Tuesday, July 25, 2023

GOOD LUCK TODAY, GAIL.

Day 97 – The low last night was 64 degrees. The high today at the RV was 75 degrees. On our drive the high was 84 degrees once we were away from the ocean. A very nice day! This morning it was really overcast, but by 10 a.m. it had burned off. We took advantage of the weather and took a long drive along the coast from our campground south, along the bottom of the peninsula, then heading north and west back to our campground – a big loop.

The scenery was beautiful. The topography changed from fairly level land with sandy beaches to rocky cliffs and beaches. Large sections of the drive were unpopulated and wild. We took several dirt or gravel roads just to see where we’d end up. Rob’s work on the Honda makes this kind of driving possible.

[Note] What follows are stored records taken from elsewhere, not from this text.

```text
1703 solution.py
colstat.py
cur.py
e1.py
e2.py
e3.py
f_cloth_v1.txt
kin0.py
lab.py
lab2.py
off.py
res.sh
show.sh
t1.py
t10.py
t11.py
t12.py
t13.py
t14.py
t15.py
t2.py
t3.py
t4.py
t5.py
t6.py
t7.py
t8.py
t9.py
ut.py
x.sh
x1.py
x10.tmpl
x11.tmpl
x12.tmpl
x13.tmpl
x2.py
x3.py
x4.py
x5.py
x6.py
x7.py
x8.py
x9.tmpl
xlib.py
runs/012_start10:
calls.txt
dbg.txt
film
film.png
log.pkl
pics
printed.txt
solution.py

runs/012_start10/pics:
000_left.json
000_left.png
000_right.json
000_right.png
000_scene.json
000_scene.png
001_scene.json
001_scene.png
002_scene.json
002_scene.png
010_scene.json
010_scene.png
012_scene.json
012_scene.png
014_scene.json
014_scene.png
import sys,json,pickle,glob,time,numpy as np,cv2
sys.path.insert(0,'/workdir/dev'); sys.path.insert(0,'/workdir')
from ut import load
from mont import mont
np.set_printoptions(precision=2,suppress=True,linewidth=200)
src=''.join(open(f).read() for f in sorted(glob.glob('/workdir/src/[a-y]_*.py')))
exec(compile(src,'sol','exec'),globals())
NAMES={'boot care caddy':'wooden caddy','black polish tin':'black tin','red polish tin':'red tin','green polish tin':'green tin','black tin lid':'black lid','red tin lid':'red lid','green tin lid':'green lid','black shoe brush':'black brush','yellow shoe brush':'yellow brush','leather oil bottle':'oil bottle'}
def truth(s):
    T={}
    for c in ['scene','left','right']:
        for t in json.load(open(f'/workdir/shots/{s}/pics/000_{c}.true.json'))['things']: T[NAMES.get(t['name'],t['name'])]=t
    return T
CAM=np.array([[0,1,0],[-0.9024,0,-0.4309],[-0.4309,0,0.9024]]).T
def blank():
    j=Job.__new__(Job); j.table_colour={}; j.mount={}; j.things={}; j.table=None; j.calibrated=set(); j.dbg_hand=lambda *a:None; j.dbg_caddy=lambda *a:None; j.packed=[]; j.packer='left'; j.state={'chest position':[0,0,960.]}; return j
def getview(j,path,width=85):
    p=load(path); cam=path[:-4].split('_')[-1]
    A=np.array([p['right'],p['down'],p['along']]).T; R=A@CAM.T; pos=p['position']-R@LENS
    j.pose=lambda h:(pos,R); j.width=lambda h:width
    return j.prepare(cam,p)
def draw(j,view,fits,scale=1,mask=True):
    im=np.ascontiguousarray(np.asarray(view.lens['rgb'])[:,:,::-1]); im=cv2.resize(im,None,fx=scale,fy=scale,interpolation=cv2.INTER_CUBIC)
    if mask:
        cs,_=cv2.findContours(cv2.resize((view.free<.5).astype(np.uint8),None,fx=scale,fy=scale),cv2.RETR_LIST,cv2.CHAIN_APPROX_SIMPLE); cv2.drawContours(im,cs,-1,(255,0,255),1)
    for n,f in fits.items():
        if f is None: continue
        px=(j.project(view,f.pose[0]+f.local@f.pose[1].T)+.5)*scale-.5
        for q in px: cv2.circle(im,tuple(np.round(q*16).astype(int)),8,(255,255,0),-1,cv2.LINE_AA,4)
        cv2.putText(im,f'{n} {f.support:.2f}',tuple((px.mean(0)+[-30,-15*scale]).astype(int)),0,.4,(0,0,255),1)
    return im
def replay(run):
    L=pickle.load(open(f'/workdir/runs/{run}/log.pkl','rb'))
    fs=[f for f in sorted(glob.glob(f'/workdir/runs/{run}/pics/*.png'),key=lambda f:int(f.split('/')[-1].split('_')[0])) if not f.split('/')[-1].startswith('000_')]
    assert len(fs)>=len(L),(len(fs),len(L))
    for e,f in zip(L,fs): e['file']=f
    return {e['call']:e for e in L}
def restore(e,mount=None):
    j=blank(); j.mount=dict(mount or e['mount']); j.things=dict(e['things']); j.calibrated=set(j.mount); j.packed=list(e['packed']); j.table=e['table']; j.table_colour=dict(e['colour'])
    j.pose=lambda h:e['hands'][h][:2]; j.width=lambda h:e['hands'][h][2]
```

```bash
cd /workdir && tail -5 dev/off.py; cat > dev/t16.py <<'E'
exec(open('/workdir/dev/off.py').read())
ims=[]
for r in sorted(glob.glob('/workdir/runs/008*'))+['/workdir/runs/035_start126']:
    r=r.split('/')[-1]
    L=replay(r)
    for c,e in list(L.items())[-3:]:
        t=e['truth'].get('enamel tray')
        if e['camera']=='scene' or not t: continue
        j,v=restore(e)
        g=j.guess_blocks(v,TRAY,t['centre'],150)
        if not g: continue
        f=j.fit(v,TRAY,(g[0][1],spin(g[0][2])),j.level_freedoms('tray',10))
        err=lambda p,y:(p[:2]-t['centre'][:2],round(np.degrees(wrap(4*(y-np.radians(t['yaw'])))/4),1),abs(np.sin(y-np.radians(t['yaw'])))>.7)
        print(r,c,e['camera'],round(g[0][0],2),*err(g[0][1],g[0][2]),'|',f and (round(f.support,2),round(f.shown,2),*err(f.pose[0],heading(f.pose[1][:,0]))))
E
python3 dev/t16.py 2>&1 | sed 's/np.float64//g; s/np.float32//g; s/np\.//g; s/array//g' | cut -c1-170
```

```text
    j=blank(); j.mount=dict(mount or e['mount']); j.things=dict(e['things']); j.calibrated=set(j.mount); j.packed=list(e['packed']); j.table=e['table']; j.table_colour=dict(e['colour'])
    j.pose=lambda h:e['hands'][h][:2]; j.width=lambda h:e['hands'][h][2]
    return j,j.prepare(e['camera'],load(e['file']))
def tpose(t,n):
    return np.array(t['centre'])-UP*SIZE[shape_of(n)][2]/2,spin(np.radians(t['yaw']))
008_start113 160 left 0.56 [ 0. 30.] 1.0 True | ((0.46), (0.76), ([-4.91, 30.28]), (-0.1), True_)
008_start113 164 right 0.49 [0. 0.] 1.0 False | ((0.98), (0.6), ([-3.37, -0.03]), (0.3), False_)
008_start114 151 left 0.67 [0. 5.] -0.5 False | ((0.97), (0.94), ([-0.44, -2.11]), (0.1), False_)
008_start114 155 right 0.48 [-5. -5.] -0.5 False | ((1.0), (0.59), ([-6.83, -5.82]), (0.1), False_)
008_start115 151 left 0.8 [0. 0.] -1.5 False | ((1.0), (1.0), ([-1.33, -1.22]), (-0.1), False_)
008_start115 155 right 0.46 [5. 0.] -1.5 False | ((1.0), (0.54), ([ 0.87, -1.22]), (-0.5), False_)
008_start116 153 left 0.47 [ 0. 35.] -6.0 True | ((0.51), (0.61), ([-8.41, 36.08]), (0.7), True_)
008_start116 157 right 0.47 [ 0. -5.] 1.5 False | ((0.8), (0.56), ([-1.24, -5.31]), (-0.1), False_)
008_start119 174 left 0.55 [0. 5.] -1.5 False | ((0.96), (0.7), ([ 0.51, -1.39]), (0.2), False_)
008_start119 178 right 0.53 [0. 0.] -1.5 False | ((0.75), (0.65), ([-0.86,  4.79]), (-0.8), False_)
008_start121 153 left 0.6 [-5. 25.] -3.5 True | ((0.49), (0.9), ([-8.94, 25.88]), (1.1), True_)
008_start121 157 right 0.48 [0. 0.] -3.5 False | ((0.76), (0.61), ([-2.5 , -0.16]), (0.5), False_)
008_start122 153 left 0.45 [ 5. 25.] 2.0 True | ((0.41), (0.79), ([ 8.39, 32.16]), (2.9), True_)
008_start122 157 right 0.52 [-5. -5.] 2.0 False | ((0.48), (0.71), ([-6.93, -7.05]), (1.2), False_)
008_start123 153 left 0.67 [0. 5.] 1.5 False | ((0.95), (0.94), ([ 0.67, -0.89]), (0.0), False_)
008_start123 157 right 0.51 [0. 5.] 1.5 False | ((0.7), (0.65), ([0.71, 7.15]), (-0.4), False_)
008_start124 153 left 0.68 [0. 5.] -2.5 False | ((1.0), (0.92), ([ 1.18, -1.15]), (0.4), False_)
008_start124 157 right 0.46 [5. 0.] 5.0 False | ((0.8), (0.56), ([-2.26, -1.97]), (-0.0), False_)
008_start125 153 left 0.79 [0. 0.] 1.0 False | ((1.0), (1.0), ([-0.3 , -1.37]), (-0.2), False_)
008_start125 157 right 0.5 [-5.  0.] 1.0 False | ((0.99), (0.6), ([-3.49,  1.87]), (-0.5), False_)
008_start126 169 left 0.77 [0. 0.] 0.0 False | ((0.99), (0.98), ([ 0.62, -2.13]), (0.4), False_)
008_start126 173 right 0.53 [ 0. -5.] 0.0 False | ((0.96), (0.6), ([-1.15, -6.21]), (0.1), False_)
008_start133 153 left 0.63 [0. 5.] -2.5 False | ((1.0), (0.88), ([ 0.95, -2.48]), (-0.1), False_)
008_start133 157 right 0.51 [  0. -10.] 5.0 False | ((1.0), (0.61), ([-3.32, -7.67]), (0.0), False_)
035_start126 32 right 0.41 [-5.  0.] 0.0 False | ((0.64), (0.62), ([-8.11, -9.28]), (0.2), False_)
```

There were nice larger towns like Grand Bank, Fortune, and St. Lawrence. And smaller villages like Point May, Lamaline, Lord’s Cove, and Lawn. Grand Bank and Fortune were on the western side of the Burin Peninsula below the campground. St. Lawrence was located on the southeastern side of the peninsula. The smaller villages were mostly located between the larger towns of Fortune and St. Lawrence.

Grand Bank is the home of the Provincial Seamen’s Museum. We spent hours at this museum in 2019. This is a “must do” if you are in this area. There are also some very old, well preserved homes that are open for tours. After Grand Banks, we drove south to the next town, Fortune. A ferry travels from Fortune to the French islands of St. Pierre and the Miquelons, and back to Fortune again. This is a very popular tourist attraction; the guide books say the French-owned islands give visitors a real feel of travel to France.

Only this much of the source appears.